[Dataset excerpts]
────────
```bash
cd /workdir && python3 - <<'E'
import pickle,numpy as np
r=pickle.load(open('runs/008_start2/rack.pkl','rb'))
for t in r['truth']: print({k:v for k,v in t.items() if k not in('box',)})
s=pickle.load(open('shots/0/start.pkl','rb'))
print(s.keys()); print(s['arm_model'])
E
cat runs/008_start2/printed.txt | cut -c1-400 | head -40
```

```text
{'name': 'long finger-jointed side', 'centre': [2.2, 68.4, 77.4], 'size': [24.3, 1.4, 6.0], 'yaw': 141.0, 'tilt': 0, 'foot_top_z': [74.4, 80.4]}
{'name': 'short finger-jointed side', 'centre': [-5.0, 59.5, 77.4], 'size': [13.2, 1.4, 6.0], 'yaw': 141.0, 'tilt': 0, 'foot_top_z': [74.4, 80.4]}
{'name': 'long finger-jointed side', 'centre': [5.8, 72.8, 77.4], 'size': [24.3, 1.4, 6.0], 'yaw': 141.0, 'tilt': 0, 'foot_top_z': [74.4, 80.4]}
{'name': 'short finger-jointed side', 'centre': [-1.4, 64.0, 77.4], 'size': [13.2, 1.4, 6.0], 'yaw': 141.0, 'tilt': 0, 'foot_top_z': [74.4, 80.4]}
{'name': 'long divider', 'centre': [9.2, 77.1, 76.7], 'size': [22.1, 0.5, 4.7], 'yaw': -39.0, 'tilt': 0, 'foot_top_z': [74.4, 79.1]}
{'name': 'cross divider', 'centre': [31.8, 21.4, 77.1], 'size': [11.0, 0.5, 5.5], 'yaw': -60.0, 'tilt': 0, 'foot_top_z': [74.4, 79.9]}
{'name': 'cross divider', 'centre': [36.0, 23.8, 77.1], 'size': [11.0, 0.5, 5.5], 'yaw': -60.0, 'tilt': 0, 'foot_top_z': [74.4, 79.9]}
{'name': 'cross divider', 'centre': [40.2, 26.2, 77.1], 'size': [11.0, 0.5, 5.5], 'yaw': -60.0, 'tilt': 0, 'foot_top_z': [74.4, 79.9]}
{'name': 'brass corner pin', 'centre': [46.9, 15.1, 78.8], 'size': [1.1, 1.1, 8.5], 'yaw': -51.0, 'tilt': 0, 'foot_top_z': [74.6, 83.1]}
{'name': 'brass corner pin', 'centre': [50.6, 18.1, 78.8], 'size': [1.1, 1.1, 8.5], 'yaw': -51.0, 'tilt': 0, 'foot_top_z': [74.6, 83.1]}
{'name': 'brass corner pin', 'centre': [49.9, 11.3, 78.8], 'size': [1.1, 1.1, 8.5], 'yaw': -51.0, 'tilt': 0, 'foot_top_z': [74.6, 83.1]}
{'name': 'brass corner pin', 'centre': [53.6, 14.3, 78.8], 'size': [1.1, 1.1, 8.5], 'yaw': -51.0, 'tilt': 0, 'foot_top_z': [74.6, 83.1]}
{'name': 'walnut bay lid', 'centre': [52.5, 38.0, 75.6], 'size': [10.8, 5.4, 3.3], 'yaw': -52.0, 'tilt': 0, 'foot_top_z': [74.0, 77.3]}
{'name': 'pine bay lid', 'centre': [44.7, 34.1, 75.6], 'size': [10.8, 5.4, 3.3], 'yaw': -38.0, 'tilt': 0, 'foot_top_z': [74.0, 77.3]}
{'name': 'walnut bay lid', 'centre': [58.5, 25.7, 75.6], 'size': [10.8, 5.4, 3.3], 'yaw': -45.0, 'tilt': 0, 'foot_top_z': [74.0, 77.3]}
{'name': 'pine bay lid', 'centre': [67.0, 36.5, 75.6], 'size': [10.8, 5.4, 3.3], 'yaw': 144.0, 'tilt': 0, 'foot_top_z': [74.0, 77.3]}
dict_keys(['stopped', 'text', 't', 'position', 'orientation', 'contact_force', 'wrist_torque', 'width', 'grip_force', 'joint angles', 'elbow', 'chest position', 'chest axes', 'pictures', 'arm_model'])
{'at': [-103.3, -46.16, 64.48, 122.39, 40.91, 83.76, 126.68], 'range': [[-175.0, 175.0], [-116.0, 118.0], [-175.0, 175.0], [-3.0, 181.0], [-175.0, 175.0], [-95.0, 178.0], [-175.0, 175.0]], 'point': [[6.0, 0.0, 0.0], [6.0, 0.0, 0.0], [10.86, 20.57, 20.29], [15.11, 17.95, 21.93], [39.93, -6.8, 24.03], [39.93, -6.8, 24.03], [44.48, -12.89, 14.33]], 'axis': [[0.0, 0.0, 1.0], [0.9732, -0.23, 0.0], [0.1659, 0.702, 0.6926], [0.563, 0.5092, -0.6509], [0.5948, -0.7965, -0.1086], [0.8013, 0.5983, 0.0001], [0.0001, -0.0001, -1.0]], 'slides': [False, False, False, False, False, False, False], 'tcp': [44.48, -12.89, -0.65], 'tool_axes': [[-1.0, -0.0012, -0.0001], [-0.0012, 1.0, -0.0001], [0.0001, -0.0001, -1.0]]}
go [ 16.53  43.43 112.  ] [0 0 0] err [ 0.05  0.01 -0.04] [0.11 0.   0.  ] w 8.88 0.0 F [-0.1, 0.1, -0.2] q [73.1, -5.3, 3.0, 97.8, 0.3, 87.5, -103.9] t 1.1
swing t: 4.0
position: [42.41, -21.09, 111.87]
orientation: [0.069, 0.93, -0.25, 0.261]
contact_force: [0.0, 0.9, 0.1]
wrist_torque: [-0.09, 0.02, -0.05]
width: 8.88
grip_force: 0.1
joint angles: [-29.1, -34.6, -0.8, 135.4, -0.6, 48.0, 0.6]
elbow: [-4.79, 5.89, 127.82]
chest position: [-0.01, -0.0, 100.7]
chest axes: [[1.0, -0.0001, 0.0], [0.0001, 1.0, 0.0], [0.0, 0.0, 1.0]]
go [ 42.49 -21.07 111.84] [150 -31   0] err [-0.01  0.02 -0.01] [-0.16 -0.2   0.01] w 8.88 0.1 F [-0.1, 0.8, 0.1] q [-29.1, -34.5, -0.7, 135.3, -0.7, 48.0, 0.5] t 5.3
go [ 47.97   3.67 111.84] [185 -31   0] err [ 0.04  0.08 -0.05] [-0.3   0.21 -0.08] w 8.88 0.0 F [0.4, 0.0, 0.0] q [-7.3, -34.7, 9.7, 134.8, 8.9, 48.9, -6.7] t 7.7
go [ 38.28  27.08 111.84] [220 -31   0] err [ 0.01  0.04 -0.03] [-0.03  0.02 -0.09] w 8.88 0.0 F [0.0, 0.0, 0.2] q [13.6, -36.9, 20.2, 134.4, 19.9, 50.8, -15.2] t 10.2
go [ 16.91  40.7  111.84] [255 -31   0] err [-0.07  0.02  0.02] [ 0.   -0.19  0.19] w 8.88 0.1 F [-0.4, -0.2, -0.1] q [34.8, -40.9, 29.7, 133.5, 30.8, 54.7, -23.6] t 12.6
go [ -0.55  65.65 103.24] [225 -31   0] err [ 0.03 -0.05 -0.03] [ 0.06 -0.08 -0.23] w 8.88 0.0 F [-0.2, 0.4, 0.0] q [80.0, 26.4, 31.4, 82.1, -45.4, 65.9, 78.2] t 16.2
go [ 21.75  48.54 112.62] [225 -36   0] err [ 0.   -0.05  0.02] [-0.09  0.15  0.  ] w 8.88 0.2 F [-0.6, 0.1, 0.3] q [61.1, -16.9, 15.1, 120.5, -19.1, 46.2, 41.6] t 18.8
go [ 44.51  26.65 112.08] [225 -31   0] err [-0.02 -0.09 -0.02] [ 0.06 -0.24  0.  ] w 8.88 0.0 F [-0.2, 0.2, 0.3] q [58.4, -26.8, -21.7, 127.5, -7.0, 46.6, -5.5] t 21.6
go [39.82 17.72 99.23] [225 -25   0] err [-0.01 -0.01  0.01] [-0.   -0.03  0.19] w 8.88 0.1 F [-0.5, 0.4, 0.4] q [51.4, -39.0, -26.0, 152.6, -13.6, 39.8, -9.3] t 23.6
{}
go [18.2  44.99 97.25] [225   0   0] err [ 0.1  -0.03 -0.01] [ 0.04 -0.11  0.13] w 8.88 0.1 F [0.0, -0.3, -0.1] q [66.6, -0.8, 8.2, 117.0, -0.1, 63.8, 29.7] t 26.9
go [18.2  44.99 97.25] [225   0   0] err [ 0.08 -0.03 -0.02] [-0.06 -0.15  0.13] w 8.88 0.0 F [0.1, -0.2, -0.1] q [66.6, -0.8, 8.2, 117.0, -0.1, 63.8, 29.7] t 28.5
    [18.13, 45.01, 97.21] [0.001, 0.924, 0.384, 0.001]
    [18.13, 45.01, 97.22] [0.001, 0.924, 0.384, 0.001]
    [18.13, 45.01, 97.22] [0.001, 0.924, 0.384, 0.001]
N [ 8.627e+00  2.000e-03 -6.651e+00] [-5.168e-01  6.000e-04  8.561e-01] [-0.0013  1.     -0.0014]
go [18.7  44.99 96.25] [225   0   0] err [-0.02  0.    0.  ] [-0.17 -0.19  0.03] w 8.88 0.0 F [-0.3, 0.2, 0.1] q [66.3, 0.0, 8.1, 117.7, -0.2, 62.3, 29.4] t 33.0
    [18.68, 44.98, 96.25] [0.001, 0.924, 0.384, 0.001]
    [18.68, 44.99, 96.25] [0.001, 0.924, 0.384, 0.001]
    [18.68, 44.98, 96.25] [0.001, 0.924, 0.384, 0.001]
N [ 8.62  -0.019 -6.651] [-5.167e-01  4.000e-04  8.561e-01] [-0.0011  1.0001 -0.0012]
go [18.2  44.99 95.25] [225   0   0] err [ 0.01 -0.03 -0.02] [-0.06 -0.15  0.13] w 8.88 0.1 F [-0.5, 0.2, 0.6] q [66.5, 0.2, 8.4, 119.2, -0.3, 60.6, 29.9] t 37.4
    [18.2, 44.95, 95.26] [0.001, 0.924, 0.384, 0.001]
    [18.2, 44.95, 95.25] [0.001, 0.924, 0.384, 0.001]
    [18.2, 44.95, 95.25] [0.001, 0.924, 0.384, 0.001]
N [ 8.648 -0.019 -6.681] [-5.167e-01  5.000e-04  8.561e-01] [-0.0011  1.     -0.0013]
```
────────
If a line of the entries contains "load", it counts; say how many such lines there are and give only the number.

2